GAO noted that: (1) the agencies' first annual performance plans showed the potential for doing performance planning and measurement as envisioned by the Government Performance and Results Act to provide decisionmakers with valuable perspective and useful information for improving program performance; (2) however, overall, substantial further development is needed for these plans to be useful in a significant way to congressional and other decisionmakers; (3) most of the plans that GAO reviewed contained major weaknesses that undermined their usefulness in that they: (a) did not consistently provide clear pictures of agencies' intended performance, (b) generally did not relate strategies and resources to performance; and (c) provided limited confidence that agencies' performance data will be sufficiently credible; (4) GAO believes that Congress, the Office of Management and Budget (OMB), and the agencies need to build on the experiences of the first round of annual performance planning by working together and targeting key performance issues that will help to make future plans more useful; (5) most of the performance plans had at least some objective, quantifiable, and measurable goals, but few plans consistently included a comprehensive set of goals that focused on the results that programs were intended to achieve; (6) the plans generally did not go further to describe how agencies expected to coordinate their efforts with those of other agencies; (7) most agencies' performance plans did not provide clear strategies that described how performance goals would be achieved; (8) the performance plans generally provided listings of the agencies' current array of programs and initiatives but provided limited perspective on how these programs and initiatives were necessary or helpful for achieving results; (9) most of the plans did not adequately describe the resources needed to achieve their agencies' performance goals; (10) most annual performance plans provided only superficial descriptions of procedures that agencies intended to use to verify and validate performance data; and (11) the absence of program evaluation capacity is a major concern, because a federal environment that focuses on results depends on program evaluation to provide vital information about the contribution of the federal effort.
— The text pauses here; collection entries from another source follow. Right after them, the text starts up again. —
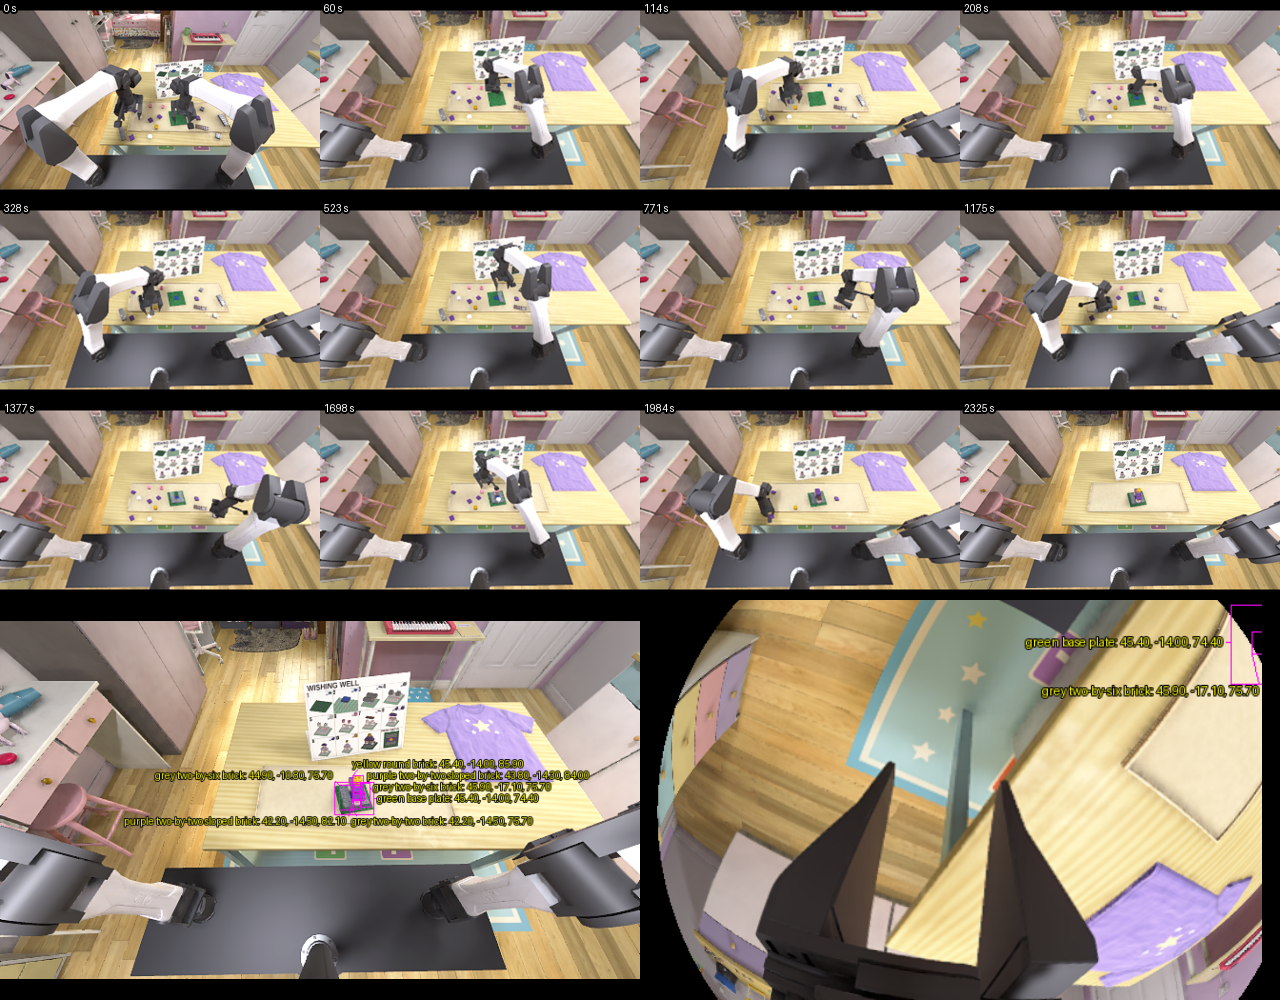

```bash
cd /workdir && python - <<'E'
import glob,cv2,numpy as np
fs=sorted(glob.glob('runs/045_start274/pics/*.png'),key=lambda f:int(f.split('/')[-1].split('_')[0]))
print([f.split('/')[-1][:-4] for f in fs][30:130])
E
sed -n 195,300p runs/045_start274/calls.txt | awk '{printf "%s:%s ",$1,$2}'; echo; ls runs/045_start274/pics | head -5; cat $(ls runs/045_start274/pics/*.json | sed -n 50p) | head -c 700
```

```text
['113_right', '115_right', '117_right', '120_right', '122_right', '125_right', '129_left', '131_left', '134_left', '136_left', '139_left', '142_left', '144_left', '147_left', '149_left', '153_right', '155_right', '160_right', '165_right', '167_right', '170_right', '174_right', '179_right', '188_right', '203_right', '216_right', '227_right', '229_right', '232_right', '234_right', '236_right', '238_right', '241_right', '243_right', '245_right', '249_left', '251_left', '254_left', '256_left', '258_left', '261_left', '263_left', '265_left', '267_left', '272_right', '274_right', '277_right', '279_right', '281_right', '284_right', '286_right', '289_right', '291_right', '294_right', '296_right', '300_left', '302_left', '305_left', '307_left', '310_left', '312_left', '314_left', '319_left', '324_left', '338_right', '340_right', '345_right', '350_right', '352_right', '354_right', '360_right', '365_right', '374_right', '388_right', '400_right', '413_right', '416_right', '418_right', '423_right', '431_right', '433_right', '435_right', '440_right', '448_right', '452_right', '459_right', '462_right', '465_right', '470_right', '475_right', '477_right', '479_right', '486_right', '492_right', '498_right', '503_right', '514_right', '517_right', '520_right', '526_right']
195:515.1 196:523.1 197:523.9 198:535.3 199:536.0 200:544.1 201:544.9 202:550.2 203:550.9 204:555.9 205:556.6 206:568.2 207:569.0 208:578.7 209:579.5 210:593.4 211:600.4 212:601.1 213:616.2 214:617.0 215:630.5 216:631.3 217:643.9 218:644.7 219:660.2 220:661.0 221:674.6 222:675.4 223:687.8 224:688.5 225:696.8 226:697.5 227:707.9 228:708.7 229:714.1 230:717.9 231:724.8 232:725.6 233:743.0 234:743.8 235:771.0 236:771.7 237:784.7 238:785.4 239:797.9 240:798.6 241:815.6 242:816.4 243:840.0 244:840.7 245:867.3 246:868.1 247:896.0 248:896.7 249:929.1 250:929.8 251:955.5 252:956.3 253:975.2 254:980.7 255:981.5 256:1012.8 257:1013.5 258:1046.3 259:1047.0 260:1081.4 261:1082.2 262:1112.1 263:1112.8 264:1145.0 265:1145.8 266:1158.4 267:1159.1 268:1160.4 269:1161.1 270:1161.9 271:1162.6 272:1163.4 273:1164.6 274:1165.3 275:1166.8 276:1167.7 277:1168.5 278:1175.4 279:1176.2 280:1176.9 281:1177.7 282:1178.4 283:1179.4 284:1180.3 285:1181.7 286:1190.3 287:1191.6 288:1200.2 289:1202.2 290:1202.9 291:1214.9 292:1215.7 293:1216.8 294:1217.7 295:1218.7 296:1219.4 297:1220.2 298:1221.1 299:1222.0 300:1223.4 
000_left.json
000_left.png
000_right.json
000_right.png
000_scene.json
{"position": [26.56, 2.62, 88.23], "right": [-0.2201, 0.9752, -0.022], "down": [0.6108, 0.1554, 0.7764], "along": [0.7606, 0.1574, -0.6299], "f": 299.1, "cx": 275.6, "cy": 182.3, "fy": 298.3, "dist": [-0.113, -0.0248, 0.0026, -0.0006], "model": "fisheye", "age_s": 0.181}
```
Recommendations for Executive Action

  1. Status: Closed - Implemented

    Comments: GAO has closed this recommendation, updating it in a subsequent report (GGD/AIMD-99-215). That report recognizes that the FY2000 plans showed moderate improvements over the FY1999 plans, but still contained key weaknesses. Actions an OMB official says the agency has taken are considering the views of Congress and GAO in updating its guidance for these plans, building up the guidance in areas that GAO said needed more attention; noting the FY2000 performance plans generally had better goals, thus better articulating a results orientation than the FY1999 plans; noting that some of the FY2000 plans better presented the means and strategies to be used in achieving goals; and that beginning to revive its efforts to identify and initiate performance budgeting pilots, which was one area discussed in the report where OMB could take advantage of in relationship to "showing performance consequences of budget decisions"--part of this recommendation.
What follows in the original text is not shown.